So ging denn A. völlig in seiner Lehrthätigkeit auf. Und alle Zeugnisse von ihr lassen erkennen, daß sie eine höchst bedeutende und einflußreiche gewesen ist; in Göttingen, wo man stark zweifelte, ob er Eichhorn würde ersetzen können, wurde er bald im allgemeinen Urtheil noch über seinen Vorgänger gestellt; in Leipzig gehörte er zu den beliebtesten Lehrern. Zwar war er nichts weniger als ein glänzender Docent; er legte nicht das geringste Gewicht auf den Vortrag, sprach mit dünner, anfangs nicht leicht verständlicher Stimme; er dictirte „wortwörtlich ein kunstvoll ausgearbeitetes Heft“ und gab dazu einen fortlaufenden Commentar; dabei verschmähte er es, irgendwie durch Herabsteigen von der Höhe strengster, volle Aufmerksamkeit erfordernder Sachlichkeit den Hörern entgegenzukommen, in Detail ließ er sich nicht ein, nicht einmal Hinweise auf Litteratur und Quellen zu geben hielt er der Mühe werth; Uebungen hielt er niemals ab. Was aber seinen Vorlesungen einen so eigenartigen Zauber, eine so große Bedeutung für die Ausbildung seiner Schüler verlieh, das war das Beispiel schärfster Gedankenthätigkeit, das er in seinem Vortrag gab. Wie Maurer es rühmt: man lernte in unübertrefflicher Weise, indem man seinen Worten folgte, juristisch denken und construiren, man wurde auf die beherrschenden Principien hingewiesen, man erkannte, was die Systematik, was folgerichtige logische Gedankenarbeit für die Jurisprudenz bedeutet.
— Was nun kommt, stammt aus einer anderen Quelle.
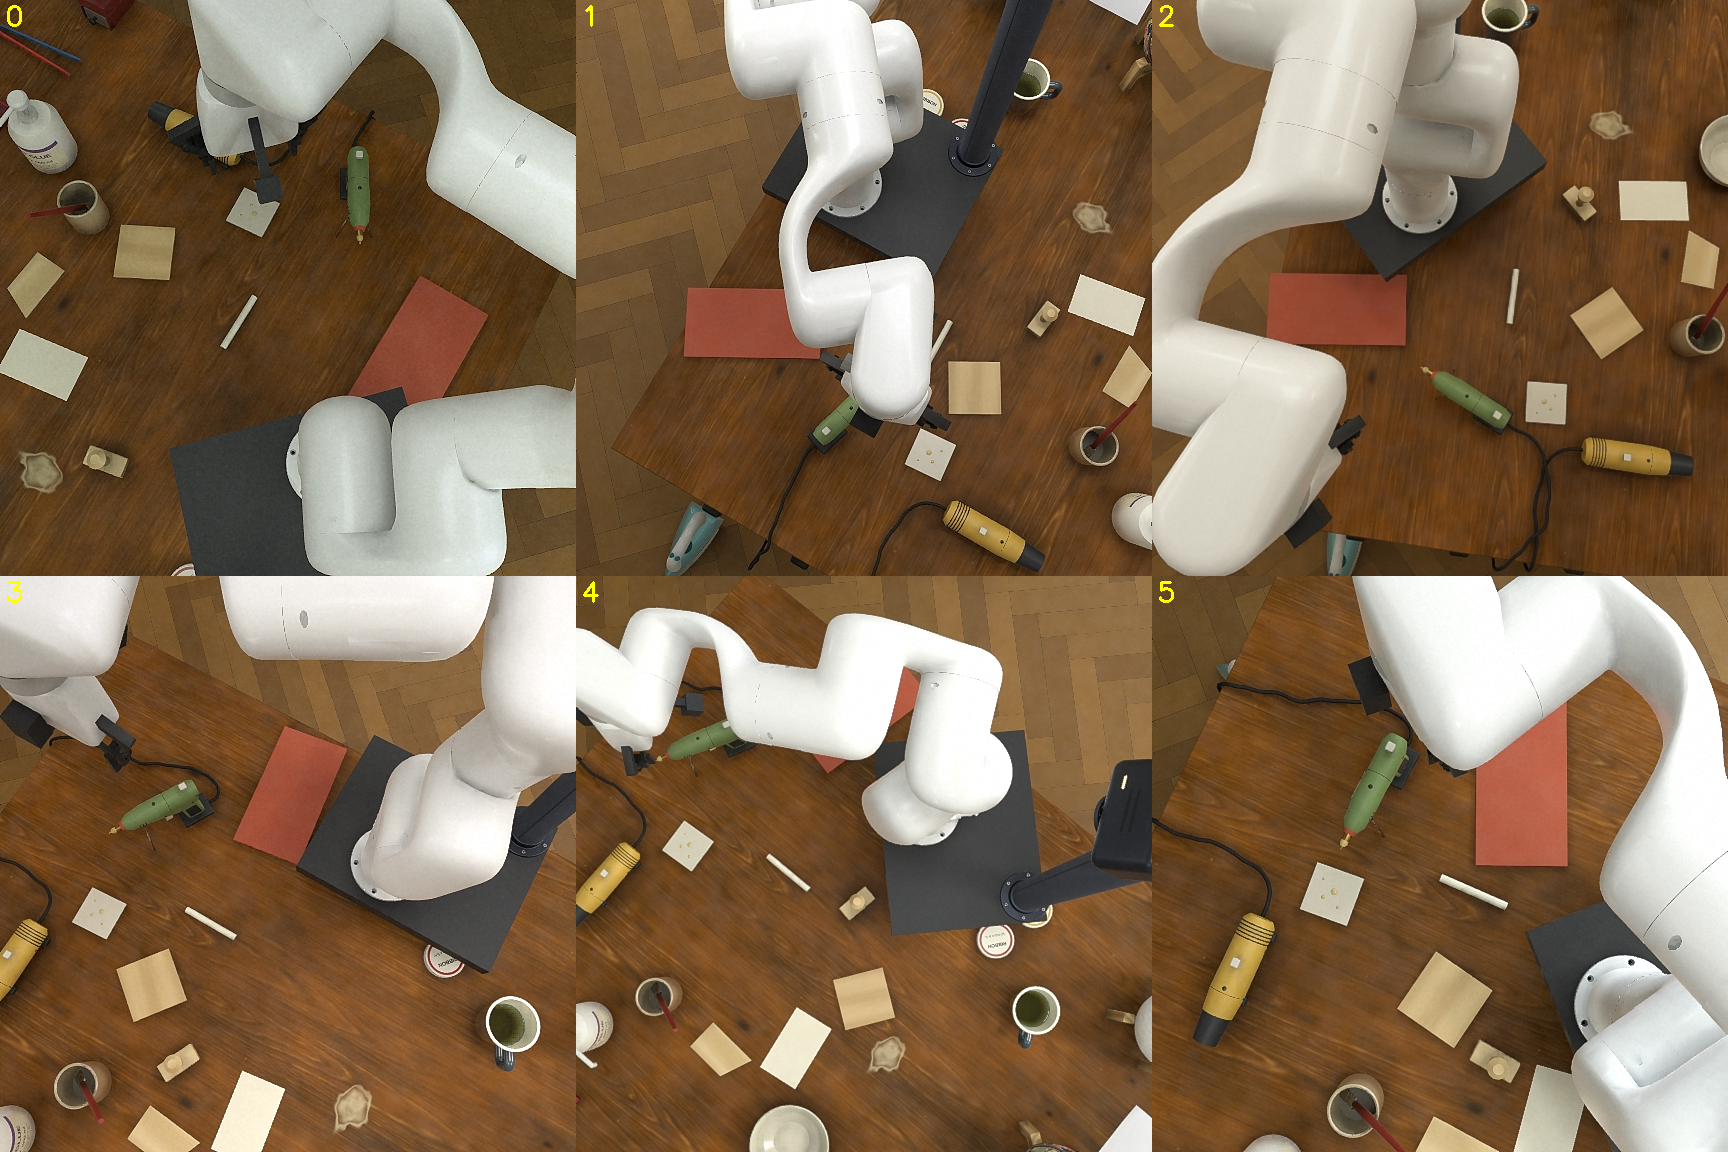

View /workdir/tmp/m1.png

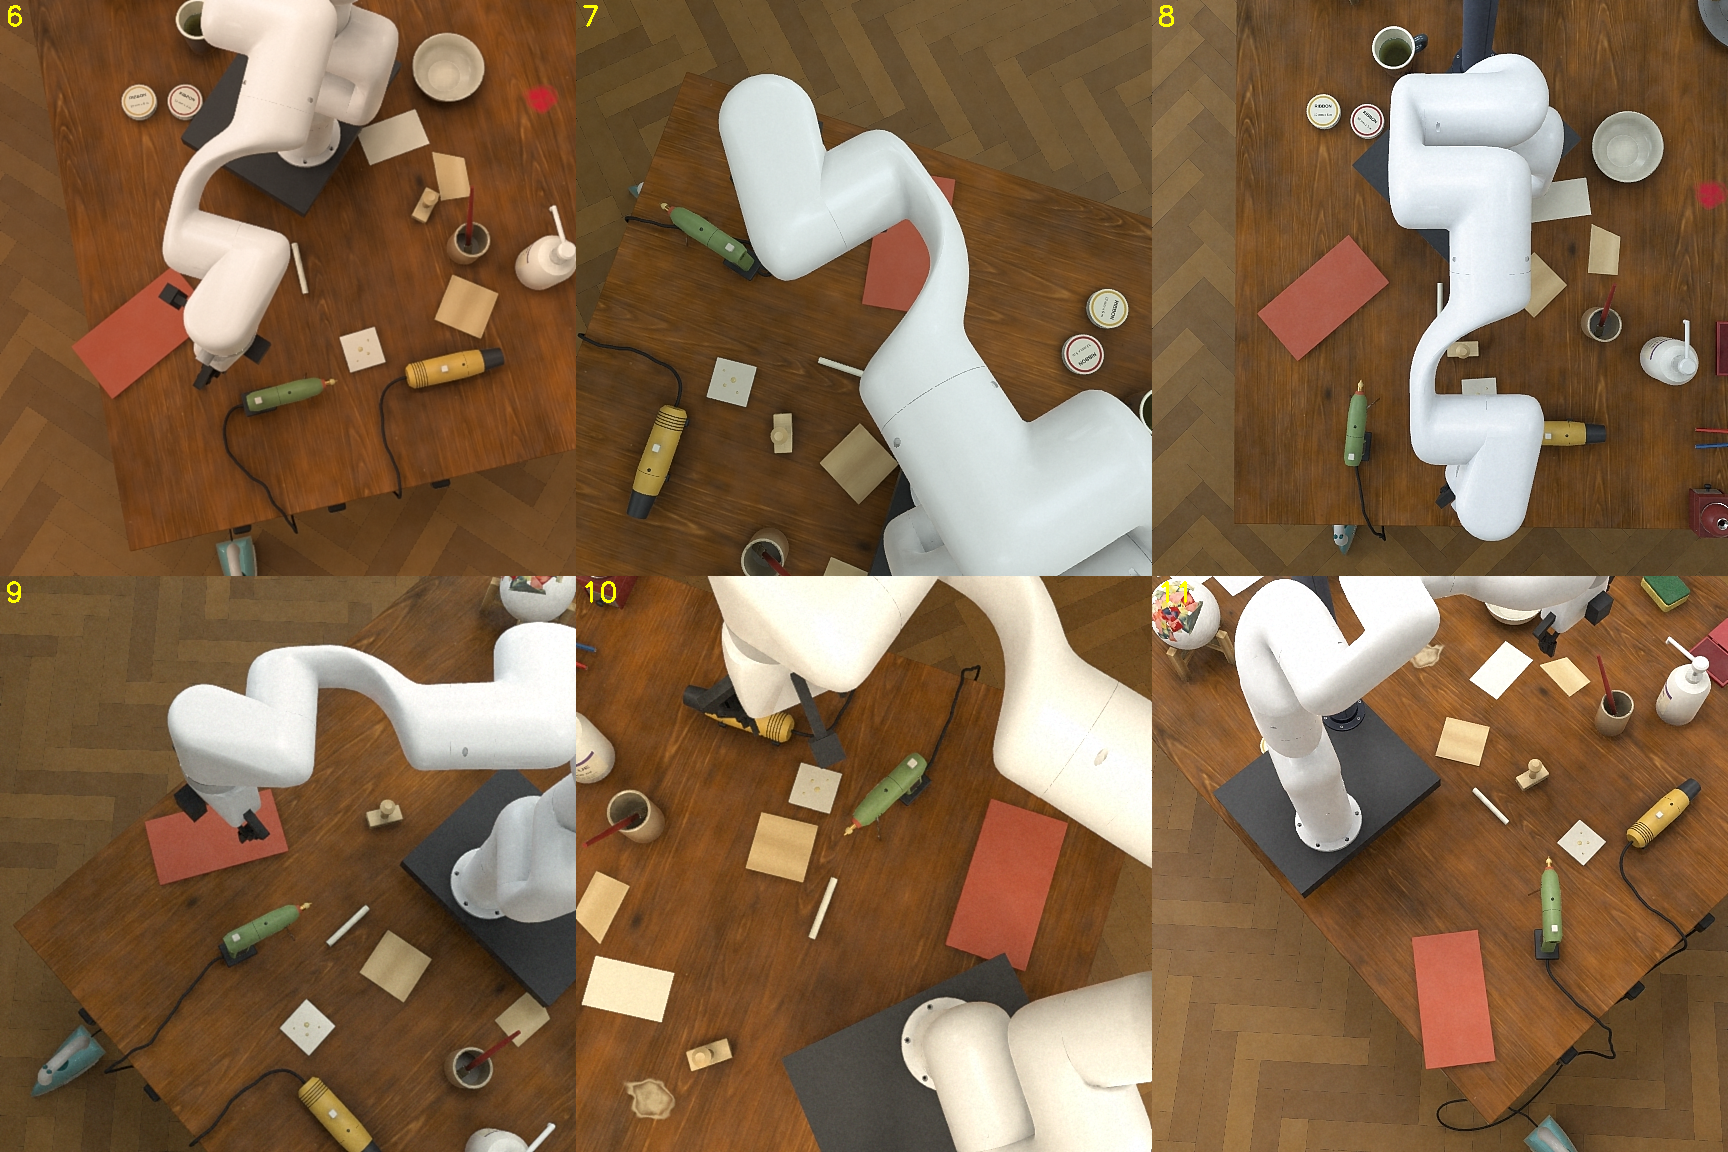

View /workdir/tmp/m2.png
Besonders wirksam müssen diese Eigenschaften seines Vortrages in den Vorlesungen über Staatsrecht hervorgetreten sein, obwohl er auch hier die ihm so nahe liegende Ausschmückung mit Bemerkungen persönlicher Art streng vermied; niemals hat er im Colleg von seinen Göttinger Erlebnissen gesprochen. Aber wenn er auch davon schwieg, er wirkte vor allem doch auch auf dem Katheder durch dieselben Eigenschaften, die ihn in seinem öffentlichen Auftreten leiteten und ihn in seiner politischen Thätigkeit nach Maurer’s schönem Wort durchaus unpolitisch handeln ließen: durch das imponirende Beispiel wissenschaftlicher Sittlichkeit und Rechtschaffenheit, vollendeter Selbstlosigkeit, unbeugsamen Rechtsgefühls.

Schriften: „Doctrinae de probationibus secundum jus Germanicum medii aevi adumbratio“ (Pars Prima. Regimonti 1825. Pars secunda 1827); „Die Gewere als Grundlage des älteren deutschen Sachenrechts“ (Königsberg 1828); „Die Protestation und Entlassung der sieben Göttinger Professoren“ (herausgegeben von Dahlmann, Leipzig 1838). Recensionen (verzeichnet von Stobbe): über „v. Sydow, Erbrecht des Sachsenspiegels“ (Berliner Jahrbücher f. wiss. Kritik 1830, 502–515); „Maurenbrecher, Grundzüge des deutschen Staatsrechts“ (Gött. gel. Anz. 1837, 1489–1504); „Duncker, Reallasten“ (Richter und Schneider’s Jahrbücher 1839, 302–324); „Beseler, Erbverträge“ (ebd. 1842, 321–353); „Schulze, Recht der Erstgeburt“ (Litterar. Centralblatt 1851, 673); „Marquardsen, Haft und Bürgschaft bei den Angelsachsen“ (ebd. 1852, 686); „Arnold, Geschichte der deutschen Freistädte“ (Schletter’s Jahrbücher 1855, 330).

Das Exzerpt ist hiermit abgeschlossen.